First of all, the legality of it. The US & UK plus hangers on went into Iraq without a clear UN mandate, arguing that existing UN resolutions re weapons of mass destruction gave them the right to do so. From the beginning, the whole argument hinged on the existence of these weapons, even though the weapons inspectors indicated that they had found no proof, IIRC.

 

Then there was the whole affair about falsified intelligence reports - Iraq was meant to be capable of launching weapons of mass destruction within 45 minutes. A lot of misinformation was being spread about these elusive weapons, so much so that as far as I am aware a lot of people were not aware that Iraqi missiles had a maximum range of...can't remember exactly, but I think it was about 250 miles...and that includes the range in excess of what they were meant to have. Oh yeah, and they also had 3 scud missiles capable of a range of 600 miles. Well, it's a long time since I last did geography, but both the US and the UK would appear to be more than 600 miles away from Iraqi territory...

 

 

Then there was the whole axis of evil/terrorism link. Has anyone established a connection between Osama bin Laden and Saddam Hussein yet? AFAIK bin Laden was meant to refer to Saddam as 'the atheist Satan'. Hardly closest friends then.

 

When the public failed to buy into all those reasons the focus of the campaign changed - no longer was it a fight to protect the rest of the world from terrorism or Iraqui weaponry, but it became a crusade to remove an evil dictator from power and liberate the Iraqi people from oppression.

 

No problem with removing evil dictators from power...but - there seem to be double standards at work. Evil dictators who are 'friends' of the US are ok - evil dictators who oppose US interests are part of an axis of evil. Also, a lot of people seemed to forget conveniently that during the Iran/Iraq war Saddam Hussein received money, and AFAIK intelligence and military aid from the US and the west. For that matter, bin Laden was also funded by the US during his time with the Mujaheddin fighting the Russian occupation of Afghanistan.

All a bit messy...

 

Then of course - where are those weapons of mass destruction?
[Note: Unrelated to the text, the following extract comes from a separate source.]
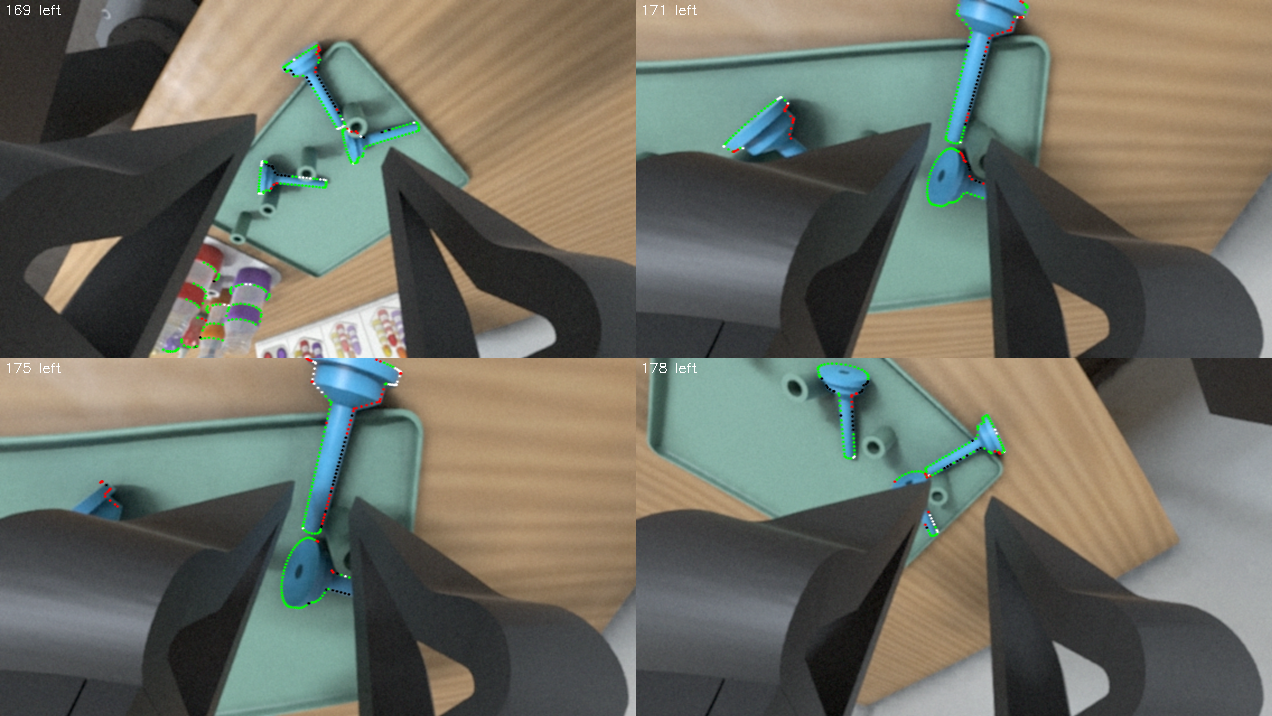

If you were a despotic dictator under attack by a superpower, would you not use any weapons at your disposal (especially if they could be launched within 45 minutes!) to inflict maximum casualties on your attackers? Frankly, if such weapons were found tomorrow, my first suspicion would be that they had been planted there to vindicate the US and UK governments.

 

Then there's the question of Iraq's future - bringing in opposition leaders who had not set foot in the country for decades and are out of touch with everyday live, denying the UN a meaningful role....

 

I think it sets a dangerous precedent for the rest of the world...along the lines of 'do what the US says...or at least make sure you have nukes if you don't'. Can any country who doesn't agree with US foreign policy feel safe now?

 

I think in the end the US and the UK will be judged by what happens in Iraq in the next few years - whether they are prepared to spend the billions of dollars needed to rebuild Iraq, and whether they have the determination to persevere with bringing democracy to the Iraqi people. Or whether it will turn into another Vietnam - the US and the UK unable to cope with guerilla attacks (AFAIK more soldiers have died since the official end of hostilities than during the war) and unwilling to commit the resources needed.

 

For the sake of the Iraqi people I hope that they do a better job than they did in Afghanistan.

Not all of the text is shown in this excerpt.